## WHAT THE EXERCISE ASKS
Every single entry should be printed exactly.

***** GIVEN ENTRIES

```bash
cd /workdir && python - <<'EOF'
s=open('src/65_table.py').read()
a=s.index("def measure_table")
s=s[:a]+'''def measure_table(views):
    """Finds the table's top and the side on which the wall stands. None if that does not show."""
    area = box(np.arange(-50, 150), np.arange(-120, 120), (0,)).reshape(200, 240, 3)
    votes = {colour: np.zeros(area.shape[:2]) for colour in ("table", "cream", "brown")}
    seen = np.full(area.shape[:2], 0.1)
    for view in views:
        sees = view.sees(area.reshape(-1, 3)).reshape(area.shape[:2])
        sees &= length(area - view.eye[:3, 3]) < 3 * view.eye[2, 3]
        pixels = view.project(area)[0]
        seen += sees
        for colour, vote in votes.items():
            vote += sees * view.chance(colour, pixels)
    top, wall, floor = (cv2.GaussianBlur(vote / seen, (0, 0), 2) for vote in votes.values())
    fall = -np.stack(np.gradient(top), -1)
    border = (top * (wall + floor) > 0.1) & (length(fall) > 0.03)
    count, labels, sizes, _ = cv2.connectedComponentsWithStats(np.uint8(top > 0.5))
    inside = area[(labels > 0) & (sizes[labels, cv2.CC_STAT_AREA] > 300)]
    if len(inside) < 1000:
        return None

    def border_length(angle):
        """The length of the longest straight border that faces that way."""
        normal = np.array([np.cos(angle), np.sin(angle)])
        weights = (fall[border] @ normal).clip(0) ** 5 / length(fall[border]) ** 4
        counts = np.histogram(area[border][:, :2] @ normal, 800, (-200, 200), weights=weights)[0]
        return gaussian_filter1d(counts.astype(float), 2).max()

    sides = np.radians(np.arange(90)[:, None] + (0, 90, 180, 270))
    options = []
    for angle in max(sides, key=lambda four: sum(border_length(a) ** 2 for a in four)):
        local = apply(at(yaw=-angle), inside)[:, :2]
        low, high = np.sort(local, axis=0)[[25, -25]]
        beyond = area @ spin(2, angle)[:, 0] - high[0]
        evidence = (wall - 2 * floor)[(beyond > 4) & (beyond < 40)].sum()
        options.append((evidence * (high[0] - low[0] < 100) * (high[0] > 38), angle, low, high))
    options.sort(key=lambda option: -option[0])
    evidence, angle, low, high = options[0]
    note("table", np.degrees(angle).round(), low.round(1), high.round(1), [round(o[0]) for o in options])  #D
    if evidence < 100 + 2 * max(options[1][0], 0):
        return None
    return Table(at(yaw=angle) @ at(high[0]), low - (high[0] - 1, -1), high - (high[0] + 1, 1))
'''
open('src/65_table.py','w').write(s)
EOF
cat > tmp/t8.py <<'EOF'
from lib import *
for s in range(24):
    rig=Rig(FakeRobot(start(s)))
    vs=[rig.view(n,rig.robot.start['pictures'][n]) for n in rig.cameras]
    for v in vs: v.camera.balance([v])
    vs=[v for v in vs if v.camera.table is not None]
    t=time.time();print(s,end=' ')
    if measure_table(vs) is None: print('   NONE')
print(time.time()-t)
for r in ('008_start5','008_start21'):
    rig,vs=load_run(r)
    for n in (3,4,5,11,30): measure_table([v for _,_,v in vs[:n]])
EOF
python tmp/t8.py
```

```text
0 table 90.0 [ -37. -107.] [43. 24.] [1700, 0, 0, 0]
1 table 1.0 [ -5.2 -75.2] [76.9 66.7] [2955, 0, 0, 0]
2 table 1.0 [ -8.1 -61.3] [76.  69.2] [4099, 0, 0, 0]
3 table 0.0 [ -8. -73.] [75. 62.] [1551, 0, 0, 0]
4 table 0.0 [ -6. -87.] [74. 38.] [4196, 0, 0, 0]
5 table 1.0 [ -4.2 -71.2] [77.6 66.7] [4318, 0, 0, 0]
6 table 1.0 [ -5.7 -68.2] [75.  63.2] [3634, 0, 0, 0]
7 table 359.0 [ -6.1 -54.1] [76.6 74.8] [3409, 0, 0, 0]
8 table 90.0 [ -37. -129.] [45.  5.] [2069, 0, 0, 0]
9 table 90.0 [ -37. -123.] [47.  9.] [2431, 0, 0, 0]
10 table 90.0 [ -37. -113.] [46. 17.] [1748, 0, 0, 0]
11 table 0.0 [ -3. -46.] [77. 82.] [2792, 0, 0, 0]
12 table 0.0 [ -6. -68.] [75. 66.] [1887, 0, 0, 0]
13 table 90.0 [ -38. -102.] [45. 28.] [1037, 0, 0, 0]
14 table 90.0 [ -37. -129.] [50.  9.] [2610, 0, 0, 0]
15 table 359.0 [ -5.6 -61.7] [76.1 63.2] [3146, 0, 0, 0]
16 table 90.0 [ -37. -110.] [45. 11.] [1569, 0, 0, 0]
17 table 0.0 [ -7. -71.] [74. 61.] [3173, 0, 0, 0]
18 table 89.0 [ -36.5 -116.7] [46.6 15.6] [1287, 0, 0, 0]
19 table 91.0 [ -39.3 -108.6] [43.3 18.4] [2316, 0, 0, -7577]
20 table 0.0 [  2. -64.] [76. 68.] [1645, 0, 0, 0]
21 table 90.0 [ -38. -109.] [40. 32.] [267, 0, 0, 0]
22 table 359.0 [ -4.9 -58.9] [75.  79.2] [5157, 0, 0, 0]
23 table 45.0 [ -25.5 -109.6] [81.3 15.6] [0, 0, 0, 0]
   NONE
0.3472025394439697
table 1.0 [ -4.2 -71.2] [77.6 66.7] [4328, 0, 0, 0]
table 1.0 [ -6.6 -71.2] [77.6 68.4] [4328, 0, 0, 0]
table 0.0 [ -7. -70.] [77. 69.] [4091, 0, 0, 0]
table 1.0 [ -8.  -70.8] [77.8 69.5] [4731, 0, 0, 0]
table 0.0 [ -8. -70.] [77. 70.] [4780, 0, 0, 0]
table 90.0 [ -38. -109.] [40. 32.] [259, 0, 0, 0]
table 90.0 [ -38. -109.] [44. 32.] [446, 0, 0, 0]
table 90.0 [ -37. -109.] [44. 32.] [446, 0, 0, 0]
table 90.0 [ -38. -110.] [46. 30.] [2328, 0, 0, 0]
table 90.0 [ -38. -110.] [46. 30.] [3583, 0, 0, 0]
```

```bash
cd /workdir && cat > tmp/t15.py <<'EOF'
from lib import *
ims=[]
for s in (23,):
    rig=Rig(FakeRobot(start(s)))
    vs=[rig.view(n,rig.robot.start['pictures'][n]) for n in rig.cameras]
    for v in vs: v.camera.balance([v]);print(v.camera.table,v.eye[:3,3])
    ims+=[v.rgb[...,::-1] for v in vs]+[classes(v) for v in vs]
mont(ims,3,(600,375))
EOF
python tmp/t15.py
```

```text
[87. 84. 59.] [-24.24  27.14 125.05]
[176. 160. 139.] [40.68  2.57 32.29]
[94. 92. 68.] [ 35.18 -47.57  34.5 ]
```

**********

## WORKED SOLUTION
```bash
cd /workdir && python - <<'EOF'
s=open('src/65_table.py').read()
a=s.index("def measure_table")
s=s[:a]+'''def measure_table(views):
    """Finds the table's top and the side on which the wall stands. None if that does not show."""
    area = box(np.arange(-50, 150), np.arange(-120, 120), (0,)).reshape(200, 240, 3)
    votes = {colour: np.zeros(area.shape[:2]) for colour in ("table", "cream", "brown")}
    seen = np.full(area.shape[:2], 0.1)
    for view in views:
        sees = view.sees(area.reshape(-1, 3)).reshape(area.shape[:2])
        sees &= length(area - view.eye[:3, 3]) < 3 * view.eye[2, 3]
        pixels = view.project(area)[0]
        seen += sees
        for colour, vote in votes.items():
            vote += sees * view.chance(colour, pixels)
    top, wall, floor = (cv2.GaussianBlur(vote / seen, (0, 0), 2) for vote in votes.values())
    fall = -np.stack(np.gradient(top), -1)
    border = (top * (wall + floor) > 0.1) & (length(fall) > 0.03)
    count, labels, sizes, _ = cv2.connectedComponentsWithStats(np.uint8(top > 0.5))
    inside = area[(labels > 0) & (sizes[labels, cv2.CC_STAT_AREA] > 300)]
    if len(inside) < 1000:
        return None

    def border_length(angle):
        """The length of the longest straight border that faces that way."""
        normal = np.array([np.cos(angle), np.sin(angle)])
        weights = (fall[border] @ normal).clip(0) ** 5 / length(fall[border]) ** 4
        counts = np.histogram(area[border][:, :2] @ normal, 800, (-200, 200), weights=weights)[0]
        return gaussian_filter1d(counts.astype(float), 2).max()

    sides = np.radians(np.arange(90)[:, None] + (0, 90, 180, 270))
    options = []
    for angle in max(sides, key=lambda four: sum(border_length(a) ** 2 for a in four)):
        local = apply(at(yaw=-angle), inside)[:, :2]
        low, high = np.sort(local, axis=0)[[25, -25]]
        beyond = area @ spin(2, angle)[:, 0] - high[0]
        evidence = (wall - 2 * floor)[(beyond > 4) & (beyond < 40)].sum()
        options.append((evidence * (high[0] - low[0] < 100) * (high[0] > 38), angle, low, high))
    options.sort(key=lambda option: -option[0])
    evidence, angle, low, high = options[0]
    note("table", np.degrees(angle).round(), low.round(1), high.round(1), [round(o[0]) for o in options])  #D
    if evidence < 100 + 2 * max(options[1][0], 0):
        return None
    return Table(at(yaw=angle) @ at(high[0]), low - (high[0] - 1, -1), high - (high[0] + 1, 1))
'''
open('src/65_table.py','w').write(s)
EOF
cat > tmp/t8.py <<'EOF'
from lib import *
for s in range(24):
    rig=Rig(FakeRobot(start(s)))
    vs=[rig.view(n,rig.robot.start['pictures'][n]) for n in rig.cameras]
    for v in vs: v.camera.balance([v])
    vs=[v for v in vs if v.camera.table is not None]
    t=time.time();print(s,end=' ')
    if measure_table(vs) is None: print('   NONE')
print(time.time()-t)
for r in ('008_start5','008_start21'):
    rig,vs=load_run(r)
    for n in (3,4,5,11,30): measure_table([v for _,_,v in vs[:n]])
EOF
python tmp/t8.py
```

```text
0 table 90.0 [ -37. -107.] [43. 24.] [1700, 0, 0, 0]
1 table 1.0 [ -5.2 -75.2] [76.9 66.7] [2955, 0, 0, 0]
2 table 1.0 [ -8.1 -61.3] [76.  69.2] [4099, 0, 0, 0]
3 table 0.0 [ -8. -73.] [75. 62.] [1551, 0, 0, 0]
4 table 0.0 [ -6. -87.] [74. 38.] [4196, 0, 0, 0]
5 table 1.0 [ -4.2 -71.2] [77.6 66.7] [4318, 0, 0, 0]
6 table 1.0 [ -5.7 -68.2] [75.  63.2] [3634, 0, 0, 0]
7 table 359.0 [ -6.1 -54.1] [76.6 74.8] [3409, 0, 0, 0]
8 table 90.0 [ -37. -129.] [45.  5.] [2069, 0, 0, 0]
9 table 90.0 [ -37. -123.] [47.  9.] [2431, 0, 0, 0]
10 table 90.0 [ -37. -113.] [46. 17.] [1748, 0, 0, 0]
11 table 0.0 [ -3. -46.] [77. 82.] [2792, 0, 0, 0]
12 table 0.0 [ -6. -68.] [75. 66.] [1887, 0, 0, 0]
13 table 90.0 [ -38. -102.] [45. 28.] [1037, 0, 0, 0]
14 table 90.0 [ -37. -129.] [50.  9.] [2610, 0, 0, 0]
15 table 359.0 [ -5.6 -61.7] [76.1 63.2] [3146, 0, 0, 0]
16 table 90.0 [ -37. -110.] [45. 11.] [1569, 0, 0, 0]
17 table 0.0 [ -7. -71.] [74. 61.] [3173, 0, 0, 0]
18 table 89.0 [ -36.5 -116.7] [46.6 15.6] [1287, 0, 0, 0]
19 table 91.0 [ -39.3 -108.6] [43.3 18.4] [2316, 0, 0, -7577]
20 table 0.0 [  2. -64.] [76. 68.] [1645, 0, 0, 0]
21 table 90.0 [ -38. -109.] [40. 32.] [267, 0, 0, 0]
22 table 359.0 [ -4.9 -58.9] [75.  79.2] [5157, 0, 0, 0]
23 table 45.0 [ -25.5 -109.6] [81.3 15.6] [0, 0, 0, 0]
   NONE
0.3472025394439697
table 1.0 [ -4.2 -71.2] [77.6 66.7] [4328, 0, 0, 0]
table 1.0 [ -6.6 -71.2] [77.6 68.4] [4328, 0, 0, 0]
table 0.0 [ -7. -70.] [77. 69.] [4091, 0, 0, 0]
table 1.0 [ -8.  -70.8] [77.8 69.5] [4731, 0, 0, 0]
table 0.0 [ -8. -70.] [77. 70.] [4780, 0, 0, 0]
table 90.0 [ -38. -109.] [40. 32.] [259, 0, 0, 0]
table 90.0 [ -38. -109.] [44. 32.] [446, 0, 0, 0]
table 90.0 [ -37. -109.] [44. 32.] [446, 0, 0, 0]
table 90.0 [ -38. -110.] [46. 30.] [2328, 0, 0, 0]
table 90.0 [ -38. -110.] [46. 30.] [3583, 0, 0, 0]
```

```bash
cd /workdir && cat > tmp/t15.py <<'EOF'
from lib import *
ims=[]
for s in (23,):
    rig=Rig(FakeRobot(start(s)))
    vs=[rig.view(n,rig.robot.start['pictures'][n]) for n in rig.cameras]
    for v in vs: v.camera.balance([v]);print(v.camera.table,v.eye[:3,3])
    ims+=[v.rgb[...,::-1] for v in vs]+[classes(v) for v in vs]
mont(ims,3,(600,375))
EOF
python tmp/t15.py
```

```text
[87. 84. 59.] [-24.24  27.14 125.05]
[176. 160. 139.] [40.68  2.57 32.29]
[94. 92. 68.] [ 35.18 -47.57  34.5 ]
```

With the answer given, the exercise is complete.